Courtesy ZUS

Can architecture be crowdsourced? One recently completed structure in the Netherlands, and another one proposed for Denmark, raise that question. If the strategy has success, it will add a dimension to the discipline and to our public space and infrastructure. On a more fundamental level, crowdsourcing raises questions about architecture’s traditional model.

Courtesy ZUS

The Luchtsingel Bridge, designed by Zones Urbaines Sensibles (ZUS) as a span over a traffic roundabout in Rotterdam, Netherlands, fulfills a nice (though not absolutely crucial) function: It connects three neighborhoods separated by railroad lines and busy arterial roads with a structure whose bright, yellow color and central circle make that act into a civic gesture with panache and verve. I am not sure that these neighborhoods were all that isolated, as they each had many connections to the rest of the city, just not to each other.

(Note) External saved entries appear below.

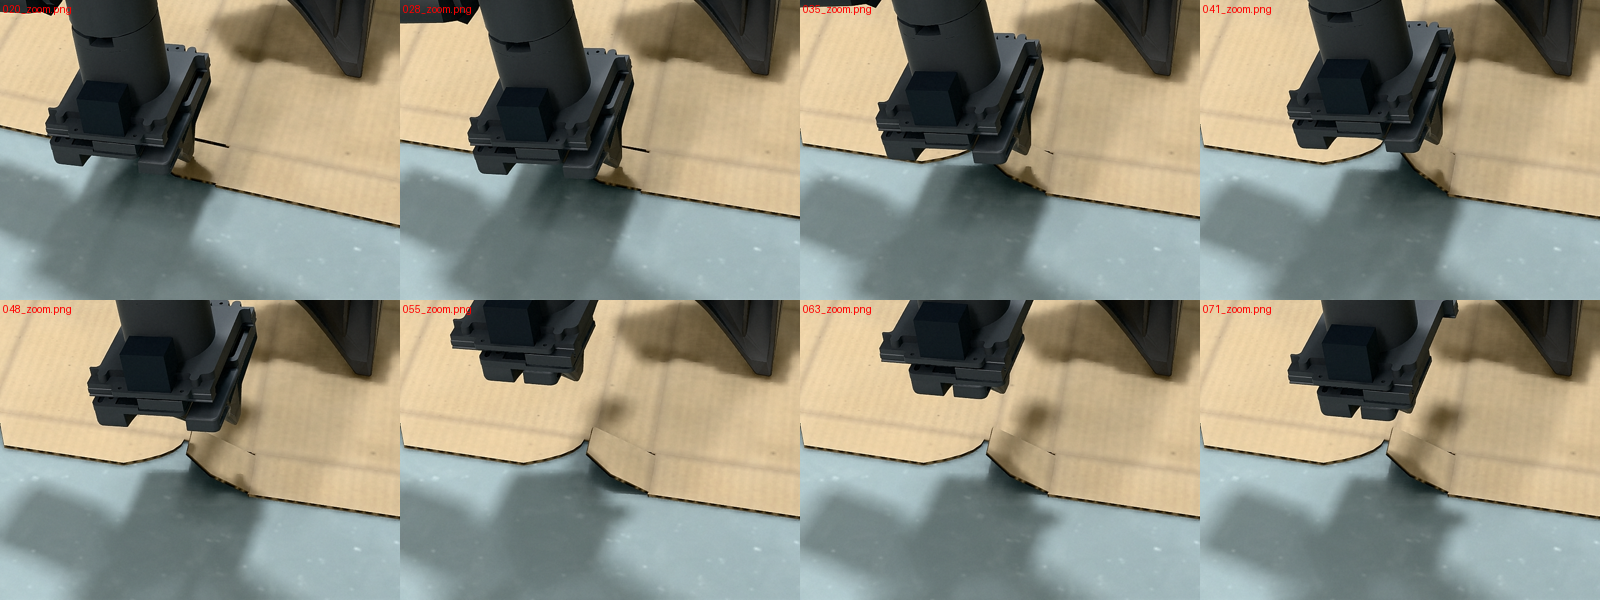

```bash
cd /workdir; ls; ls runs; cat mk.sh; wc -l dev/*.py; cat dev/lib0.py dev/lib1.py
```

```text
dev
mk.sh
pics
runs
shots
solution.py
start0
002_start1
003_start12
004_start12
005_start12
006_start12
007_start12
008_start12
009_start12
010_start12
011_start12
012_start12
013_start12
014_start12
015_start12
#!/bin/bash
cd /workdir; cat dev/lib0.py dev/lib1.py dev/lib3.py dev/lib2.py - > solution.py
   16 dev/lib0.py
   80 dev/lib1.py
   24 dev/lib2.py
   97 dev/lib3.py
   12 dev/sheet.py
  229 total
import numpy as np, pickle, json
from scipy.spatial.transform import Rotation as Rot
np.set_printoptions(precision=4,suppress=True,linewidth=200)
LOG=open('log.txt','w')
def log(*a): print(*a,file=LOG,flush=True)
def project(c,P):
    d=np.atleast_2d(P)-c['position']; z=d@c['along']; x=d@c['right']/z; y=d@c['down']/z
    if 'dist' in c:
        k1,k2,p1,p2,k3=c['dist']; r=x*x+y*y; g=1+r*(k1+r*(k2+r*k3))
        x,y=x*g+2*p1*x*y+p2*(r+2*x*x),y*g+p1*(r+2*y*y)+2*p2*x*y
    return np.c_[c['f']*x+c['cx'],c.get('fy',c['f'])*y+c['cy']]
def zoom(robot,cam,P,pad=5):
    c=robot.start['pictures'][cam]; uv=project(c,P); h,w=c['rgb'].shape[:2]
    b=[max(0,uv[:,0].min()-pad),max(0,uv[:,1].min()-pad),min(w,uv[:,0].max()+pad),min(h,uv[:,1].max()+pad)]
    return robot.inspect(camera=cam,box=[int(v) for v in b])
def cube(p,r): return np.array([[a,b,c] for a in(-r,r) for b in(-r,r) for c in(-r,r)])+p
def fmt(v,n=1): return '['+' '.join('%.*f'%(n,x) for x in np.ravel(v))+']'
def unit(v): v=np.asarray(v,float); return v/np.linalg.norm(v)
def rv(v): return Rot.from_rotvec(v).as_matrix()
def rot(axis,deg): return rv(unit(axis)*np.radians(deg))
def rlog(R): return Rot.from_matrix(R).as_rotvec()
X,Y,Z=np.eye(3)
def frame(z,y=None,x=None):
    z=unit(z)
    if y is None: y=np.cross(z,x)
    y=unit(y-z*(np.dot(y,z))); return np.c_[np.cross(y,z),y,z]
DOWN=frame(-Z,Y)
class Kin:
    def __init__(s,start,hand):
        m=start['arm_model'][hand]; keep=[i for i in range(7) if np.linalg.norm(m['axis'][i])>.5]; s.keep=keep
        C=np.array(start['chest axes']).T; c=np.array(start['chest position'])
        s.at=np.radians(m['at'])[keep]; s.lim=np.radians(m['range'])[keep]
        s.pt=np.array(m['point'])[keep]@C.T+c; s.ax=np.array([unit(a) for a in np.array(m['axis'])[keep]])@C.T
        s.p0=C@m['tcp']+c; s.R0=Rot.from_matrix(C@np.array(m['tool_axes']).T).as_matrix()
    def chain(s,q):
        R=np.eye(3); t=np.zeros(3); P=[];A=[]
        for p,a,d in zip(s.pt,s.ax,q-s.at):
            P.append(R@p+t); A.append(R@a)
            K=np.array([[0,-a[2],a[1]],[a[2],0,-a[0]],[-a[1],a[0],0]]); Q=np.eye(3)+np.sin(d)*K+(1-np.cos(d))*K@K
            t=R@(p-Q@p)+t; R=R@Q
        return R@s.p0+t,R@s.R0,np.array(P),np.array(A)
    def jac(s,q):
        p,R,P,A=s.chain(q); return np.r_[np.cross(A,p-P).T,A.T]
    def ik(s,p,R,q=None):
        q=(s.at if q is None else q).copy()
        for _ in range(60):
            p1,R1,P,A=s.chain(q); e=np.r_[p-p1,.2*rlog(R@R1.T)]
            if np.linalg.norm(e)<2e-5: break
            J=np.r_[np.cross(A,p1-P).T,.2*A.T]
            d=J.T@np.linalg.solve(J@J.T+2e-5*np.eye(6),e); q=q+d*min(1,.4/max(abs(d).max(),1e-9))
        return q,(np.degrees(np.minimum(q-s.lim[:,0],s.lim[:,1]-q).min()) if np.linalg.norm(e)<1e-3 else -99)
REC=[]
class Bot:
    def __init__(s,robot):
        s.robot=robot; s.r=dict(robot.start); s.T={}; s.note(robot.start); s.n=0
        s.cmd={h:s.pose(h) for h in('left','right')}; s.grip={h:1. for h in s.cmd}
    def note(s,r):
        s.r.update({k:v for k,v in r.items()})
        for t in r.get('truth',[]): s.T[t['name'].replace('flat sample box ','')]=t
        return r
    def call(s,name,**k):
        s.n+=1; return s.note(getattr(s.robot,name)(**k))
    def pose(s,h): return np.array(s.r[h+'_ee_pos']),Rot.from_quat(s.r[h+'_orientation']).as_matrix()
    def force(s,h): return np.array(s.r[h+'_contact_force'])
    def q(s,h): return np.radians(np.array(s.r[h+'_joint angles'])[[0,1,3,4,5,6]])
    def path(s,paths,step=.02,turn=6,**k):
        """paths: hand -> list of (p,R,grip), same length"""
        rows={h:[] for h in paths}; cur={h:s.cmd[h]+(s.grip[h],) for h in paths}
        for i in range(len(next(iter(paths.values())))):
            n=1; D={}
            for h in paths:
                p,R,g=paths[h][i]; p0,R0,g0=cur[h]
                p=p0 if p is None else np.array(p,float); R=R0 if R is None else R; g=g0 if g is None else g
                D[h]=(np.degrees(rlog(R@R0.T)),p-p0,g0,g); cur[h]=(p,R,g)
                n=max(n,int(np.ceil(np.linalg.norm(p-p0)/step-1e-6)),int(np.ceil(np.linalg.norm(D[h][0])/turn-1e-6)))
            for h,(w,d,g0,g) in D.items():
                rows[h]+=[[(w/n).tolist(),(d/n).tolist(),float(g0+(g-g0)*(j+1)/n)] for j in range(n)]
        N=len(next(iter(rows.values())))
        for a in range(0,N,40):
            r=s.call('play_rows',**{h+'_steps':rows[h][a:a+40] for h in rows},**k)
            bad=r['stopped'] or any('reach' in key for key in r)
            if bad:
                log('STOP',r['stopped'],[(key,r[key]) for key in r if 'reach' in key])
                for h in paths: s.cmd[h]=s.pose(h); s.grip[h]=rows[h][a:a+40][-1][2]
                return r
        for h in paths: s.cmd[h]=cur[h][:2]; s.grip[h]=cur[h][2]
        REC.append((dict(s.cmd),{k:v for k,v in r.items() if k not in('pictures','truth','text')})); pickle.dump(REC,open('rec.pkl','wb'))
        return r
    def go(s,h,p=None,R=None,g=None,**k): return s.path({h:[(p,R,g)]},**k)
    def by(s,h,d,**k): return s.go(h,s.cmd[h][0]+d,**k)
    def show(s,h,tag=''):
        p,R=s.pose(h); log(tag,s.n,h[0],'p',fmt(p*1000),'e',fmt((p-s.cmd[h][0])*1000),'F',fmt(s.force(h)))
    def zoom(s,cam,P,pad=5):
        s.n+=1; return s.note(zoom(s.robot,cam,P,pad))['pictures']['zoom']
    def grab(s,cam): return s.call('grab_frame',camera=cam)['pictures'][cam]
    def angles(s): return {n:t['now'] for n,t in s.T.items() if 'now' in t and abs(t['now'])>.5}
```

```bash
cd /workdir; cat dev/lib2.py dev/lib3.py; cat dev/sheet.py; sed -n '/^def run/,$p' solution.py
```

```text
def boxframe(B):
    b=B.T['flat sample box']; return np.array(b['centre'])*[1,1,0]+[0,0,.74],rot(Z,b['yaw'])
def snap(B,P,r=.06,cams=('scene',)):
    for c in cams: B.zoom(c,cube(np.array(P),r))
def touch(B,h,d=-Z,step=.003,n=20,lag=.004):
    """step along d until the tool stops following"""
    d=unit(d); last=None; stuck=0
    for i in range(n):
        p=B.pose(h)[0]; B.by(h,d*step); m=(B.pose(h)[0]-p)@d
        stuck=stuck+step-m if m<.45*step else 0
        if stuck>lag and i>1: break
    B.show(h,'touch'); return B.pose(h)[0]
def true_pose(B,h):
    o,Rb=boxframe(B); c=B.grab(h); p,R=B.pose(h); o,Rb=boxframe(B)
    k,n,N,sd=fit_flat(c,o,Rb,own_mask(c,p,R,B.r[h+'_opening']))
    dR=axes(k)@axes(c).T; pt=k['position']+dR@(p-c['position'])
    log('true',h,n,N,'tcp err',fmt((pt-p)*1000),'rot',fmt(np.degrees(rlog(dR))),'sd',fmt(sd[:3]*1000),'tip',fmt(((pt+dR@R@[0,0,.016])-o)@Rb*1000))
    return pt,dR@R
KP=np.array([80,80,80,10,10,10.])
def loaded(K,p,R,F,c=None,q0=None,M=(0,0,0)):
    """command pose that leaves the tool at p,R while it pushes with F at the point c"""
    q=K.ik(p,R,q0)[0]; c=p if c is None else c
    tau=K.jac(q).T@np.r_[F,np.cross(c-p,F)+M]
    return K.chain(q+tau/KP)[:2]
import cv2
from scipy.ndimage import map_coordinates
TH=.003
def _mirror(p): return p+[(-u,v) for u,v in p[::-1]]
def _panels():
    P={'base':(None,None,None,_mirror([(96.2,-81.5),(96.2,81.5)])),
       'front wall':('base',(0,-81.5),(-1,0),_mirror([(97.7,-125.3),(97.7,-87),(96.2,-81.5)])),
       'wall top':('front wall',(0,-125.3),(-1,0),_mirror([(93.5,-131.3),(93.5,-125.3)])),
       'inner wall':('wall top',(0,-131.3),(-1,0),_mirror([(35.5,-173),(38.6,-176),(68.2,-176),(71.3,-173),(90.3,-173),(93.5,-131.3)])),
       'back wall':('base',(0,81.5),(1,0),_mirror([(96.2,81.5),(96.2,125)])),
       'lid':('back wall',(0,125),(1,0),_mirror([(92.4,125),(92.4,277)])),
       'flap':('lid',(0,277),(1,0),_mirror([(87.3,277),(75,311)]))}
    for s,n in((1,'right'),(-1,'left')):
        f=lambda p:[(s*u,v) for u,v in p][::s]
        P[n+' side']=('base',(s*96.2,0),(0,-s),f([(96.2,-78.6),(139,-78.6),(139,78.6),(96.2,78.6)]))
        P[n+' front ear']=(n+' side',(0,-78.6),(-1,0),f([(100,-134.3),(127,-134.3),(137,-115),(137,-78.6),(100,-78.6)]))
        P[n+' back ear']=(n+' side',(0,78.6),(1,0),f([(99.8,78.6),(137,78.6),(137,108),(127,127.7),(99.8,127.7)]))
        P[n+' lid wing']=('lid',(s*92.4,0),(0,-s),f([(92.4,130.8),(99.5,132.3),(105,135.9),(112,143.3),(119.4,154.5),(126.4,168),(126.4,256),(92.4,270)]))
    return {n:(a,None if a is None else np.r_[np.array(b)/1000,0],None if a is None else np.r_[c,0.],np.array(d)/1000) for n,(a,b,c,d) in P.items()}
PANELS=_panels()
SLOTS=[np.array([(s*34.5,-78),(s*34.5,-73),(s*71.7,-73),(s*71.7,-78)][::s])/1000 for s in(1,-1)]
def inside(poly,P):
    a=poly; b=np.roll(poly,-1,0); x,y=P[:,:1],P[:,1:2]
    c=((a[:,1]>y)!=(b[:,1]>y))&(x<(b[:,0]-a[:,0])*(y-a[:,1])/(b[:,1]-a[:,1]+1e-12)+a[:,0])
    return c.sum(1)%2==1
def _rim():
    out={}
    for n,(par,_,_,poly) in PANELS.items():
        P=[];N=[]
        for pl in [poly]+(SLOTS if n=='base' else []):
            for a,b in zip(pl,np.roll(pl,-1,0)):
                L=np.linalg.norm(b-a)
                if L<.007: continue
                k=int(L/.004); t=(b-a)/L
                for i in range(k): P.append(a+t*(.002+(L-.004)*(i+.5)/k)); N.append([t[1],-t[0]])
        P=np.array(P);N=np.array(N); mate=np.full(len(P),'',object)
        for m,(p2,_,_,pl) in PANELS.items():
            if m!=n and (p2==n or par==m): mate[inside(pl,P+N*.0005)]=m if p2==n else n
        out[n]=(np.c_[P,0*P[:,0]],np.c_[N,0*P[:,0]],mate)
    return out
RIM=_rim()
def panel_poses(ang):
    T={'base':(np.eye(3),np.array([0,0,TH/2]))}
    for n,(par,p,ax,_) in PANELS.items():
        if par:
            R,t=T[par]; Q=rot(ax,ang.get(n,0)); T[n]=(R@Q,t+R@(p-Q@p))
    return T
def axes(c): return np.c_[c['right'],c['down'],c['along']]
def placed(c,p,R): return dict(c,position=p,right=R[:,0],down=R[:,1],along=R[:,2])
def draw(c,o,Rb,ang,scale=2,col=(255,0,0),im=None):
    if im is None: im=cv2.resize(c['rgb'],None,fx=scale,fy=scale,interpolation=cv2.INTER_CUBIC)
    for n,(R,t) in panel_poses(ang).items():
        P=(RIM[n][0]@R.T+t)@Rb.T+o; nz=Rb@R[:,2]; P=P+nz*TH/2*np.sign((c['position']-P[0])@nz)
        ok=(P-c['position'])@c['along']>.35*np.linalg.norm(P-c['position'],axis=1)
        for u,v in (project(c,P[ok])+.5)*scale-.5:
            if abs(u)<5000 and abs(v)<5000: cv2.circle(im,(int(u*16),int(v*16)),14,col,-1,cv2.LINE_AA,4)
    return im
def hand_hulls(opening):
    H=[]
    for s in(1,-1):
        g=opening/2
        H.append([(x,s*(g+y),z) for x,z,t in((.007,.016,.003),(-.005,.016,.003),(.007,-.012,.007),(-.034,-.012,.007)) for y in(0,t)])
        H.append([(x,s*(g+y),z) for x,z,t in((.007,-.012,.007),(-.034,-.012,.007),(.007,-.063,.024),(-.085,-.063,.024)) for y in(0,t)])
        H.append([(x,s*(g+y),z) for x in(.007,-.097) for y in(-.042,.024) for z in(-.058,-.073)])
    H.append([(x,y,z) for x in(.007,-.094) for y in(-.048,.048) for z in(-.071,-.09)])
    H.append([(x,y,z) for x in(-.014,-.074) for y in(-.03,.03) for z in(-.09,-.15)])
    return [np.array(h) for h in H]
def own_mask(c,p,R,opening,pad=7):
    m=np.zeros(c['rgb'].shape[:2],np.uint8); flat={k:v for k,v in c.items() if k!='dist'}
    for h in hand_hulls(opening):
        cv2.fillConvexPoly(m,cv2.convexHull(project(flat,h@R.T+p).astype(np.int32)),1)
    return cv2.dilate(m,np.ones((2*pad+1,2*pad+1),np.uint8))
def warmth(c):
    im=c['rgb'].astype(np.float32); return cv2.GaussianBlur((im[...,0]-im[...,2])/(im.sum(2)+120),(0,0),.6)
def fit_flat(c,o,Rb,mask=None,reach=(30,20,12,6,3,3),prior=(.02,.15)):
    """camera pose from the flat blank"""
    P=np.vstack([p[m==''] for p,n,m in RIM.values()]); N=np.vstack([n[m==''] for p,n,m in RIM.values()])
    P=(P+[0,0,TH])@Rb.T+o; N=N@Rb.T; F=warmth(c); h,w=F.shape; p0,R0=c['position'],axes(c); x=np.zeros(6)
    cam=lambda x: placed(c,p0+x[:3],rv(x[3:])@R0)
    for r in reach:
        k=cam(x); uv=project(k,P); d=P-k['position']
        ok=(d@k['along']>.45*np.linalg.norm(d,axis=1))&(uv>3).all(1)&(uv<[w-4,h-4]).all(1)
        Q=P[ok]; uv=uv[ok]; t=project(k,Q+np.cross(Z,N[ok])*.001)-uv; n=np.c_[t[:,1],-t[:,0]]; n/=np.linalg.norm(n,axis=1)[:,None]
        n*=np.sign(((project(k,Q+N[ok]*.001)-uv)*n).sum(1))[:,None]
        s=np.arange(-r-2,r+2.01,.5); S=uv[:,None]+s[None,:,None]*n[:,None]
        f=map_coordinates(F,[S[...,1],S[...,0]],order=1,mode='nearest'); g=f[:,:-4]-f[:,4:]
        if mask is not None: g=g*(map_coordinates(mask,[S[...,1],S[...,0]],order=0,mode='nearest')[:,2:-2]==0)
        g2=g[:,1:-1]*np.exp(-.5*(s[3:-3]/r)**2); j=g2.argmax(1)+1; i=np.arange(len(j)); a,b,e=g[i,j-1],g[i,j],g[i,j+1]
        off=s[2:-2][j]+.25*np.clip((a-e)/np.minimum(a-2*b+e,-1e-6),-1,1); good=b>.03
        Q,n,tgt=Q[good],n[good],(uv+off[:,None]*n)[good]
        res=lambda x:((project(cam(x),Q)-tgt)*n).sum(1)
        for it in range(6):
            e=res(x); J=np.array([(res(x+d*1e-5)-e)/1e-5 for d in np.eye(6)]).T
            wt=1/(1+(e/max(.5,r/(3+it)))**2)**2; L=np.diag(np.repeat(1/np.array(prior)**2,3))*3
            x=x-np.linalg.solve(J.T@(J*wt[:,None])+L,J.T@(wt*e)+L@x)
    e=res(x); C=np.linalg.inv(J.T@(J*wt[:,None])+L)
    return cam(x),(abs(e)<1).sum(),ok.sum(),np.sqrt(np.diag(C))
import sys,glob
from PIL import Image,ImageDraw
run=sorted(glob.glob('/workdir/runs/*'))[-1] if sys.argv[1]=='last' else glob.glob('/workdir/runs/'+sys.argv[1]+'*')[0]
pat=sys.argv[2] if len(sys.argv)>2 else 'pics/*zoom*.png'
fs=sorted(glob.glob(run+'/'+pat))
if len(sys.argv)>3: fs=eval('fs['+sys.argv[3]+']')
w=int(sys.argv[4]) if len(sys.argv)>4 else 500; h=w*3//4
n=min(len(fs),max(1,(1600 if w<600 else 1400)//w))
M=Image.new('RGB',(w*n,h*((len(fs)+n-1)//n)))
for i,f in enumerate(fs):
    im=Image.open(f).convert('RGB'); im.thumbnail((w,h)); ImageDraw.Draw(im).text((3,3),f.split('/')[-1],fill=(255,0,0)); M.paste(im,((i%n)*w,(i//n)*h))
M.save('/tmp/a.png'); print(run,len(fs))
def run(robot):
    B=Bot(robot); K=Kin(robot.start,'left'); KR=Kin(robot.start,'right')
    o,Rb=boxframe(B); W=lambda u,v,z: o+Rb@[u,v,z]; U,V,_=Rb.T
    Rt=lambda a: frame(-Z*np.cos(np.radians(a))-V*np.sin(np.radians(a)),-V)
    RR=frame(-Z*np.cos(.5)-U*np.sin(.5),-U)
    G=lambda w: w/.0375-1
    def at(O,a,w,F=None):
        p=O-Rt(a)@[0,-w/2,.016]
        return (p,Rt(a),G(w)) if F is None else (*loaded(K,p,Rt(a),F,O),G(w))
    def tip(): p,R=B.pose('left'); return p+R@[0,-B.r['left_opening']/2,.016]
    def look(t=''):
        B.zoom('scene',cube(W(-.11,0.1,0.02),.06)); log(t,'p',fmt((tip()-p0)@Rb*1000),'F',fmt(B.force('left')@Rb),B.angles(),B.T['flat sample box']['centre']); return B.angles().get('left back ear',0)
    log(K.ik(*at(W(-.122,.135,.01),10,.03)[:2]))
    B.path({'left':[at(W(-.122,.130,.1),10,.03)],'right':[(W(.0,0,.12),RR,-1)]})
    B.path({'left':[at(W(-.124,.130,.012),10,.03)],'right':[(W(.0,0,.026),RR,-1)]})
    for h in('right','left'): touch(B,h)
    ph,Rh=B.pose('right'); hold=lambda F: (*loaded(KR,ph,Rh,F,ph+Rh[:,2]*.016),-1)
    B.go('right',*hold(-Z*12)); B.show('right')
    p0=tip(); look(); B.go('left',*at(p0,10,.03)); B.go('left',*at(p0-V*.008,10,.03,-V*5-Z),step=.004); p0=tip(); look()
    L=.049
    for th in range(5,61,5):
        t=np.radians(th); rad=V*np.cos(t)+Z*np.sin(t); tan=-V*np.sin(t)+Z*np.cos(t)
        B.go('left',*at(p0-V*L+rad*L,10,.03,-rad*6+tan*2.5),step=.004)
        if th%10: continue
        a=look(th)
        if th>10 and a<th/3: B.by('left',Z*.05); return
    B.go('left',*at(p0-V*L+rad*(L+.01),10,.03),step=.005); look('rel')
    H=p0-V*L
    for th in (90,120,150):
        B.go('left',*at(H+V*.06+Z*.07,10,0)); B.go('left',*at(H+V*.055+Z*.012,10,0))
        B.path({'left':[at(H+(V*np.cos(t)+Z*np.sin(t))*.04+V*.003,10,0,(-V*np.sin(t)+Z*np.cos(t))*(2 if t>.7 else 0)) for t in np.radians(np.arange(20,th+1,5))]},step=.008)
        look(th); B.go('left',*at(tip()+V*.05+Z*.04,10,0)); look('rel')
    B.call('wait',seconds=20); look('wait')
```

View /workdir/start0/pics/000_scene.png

But enough people chipped in—in return for having their names inscribed on the bridge—to have this project, out of a range of other proposal that came out of an architecture biennale in Rotterdam four years ago, realized. Not that crowdsourcing did it all: The Dutch government actually paid for most of the bridge; the many contributions acted more as evidence of public support that made authorities believe in the structure’s viability.

Amager Resource Center; Bjarke Ingels Group
Courtesy Bjarke Ingels Group Amager Resource Center; Bjarke Ingels Group

The Danish example is even more limited in its scope: It is not the power plant itself (the Amager Resource Center, designed by Bjarke Ingels’ firm BIG) that the campaign seeks to fund, but the art project, created by the German group Realities:United, that is seeking $15,000 in crowdsourced funding. This will enable the plant to “blow smoke rings,” which, to me, seems like a slightly odd thing: Why would you want a plant that is to be a model of sustainability refer to something old men puffing on cigars used to produce? The point is that it will make what is a piece of infrastructure into something you will look at and see as something producing a fun and perhaps beautiful phenomenon, even if it is not one revealing of its actual workings. We shall see if the public agrees. 

Amagerforbraending Plant, BIG-Bjarke Ingels Group
Amagerforbraending Plant, BIG-Bjarke Ingels Group

These public projects are very different from another kind of crowdsourcing, which seeks to replace the nitty-gritty work many architects do on a daily basis with design intelligence sourced on the web. Sites such Arcbazar might get you a good closet and maybe even a kitchen design, but the scale and nature of the jobs seem to make it not much of a threat to those designing for more complex and specific situations—although a recent Swedish example, managed by a construction firm, is encouraging in terms of the resulting design for a tiny house’s seeming elegance.

Crowdsourcing, in other words, is still working in the margins. It provides a supplement to the profession and an interesting addition to the range of possibilities within the realm of architecture. One danger is that it will replace exactly those funds that let architects survive at the low end of the scale, while encouraging the continual erosion of government responsibilities by making communities fight for amenities by vying for financial support with many other causes. Finally, crowdsourcing might link up with competitions to use the power of the web to let “the people” (at least those with computers, connections, and time and money to spare) decide the result of such contests. Will votes by credit card replace supposed expert knowledge? Though we could use a good reality check on the jury process, I would argue that this, if it happens, could take away yet another way in which architects can contribute to our designed environment by using their hard-won experience and knowledge.

Courtesy ZUS

Perhaps it is an old story: The new opportunities technology opens up also close down existing ones. That same history shows us that only those who can react with some speed and figure out how to change their working models will go through the open doors. What the discipline needs to do now, at every level from education to licensing, and from introspection to public dissemination, is to figure out how those particular skills and perceptions architects have can be of use in a world in which the power of single clients, whether private or public, is clearly eroding and being replaced by some form of collective intelligence and support that may also signal the demise of a certain kind of knowledge and singular, experience-based, wisdom. It would be nice if somebody could crowdsource a study on how we could do that.